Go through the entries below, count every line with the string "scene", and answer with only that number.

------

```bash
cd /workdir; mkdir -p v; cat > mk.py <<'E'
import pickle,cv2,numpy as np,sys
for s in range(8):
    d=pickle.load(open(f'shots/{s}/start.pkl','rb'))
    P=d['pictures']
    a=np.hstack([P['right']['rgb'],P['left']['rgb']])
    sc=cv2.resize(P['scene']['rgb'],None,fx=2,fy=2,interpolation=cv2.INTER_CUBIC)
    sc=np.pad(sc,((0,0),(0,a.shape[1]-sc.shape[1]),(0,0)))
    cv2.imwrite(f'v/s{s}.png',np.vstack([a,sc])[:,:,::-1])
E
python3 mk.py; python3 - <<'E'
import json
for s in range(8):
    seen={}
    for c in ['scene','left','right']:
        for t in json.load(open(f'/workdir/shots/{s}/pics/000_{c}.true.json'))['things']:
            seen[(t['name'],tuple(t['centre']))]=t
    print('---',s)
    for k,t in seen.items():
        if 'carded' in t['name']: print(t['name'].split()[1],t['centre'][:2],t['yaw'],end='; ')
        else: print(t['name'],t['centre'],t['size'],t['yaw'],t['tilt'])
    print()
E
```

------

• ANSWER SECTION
2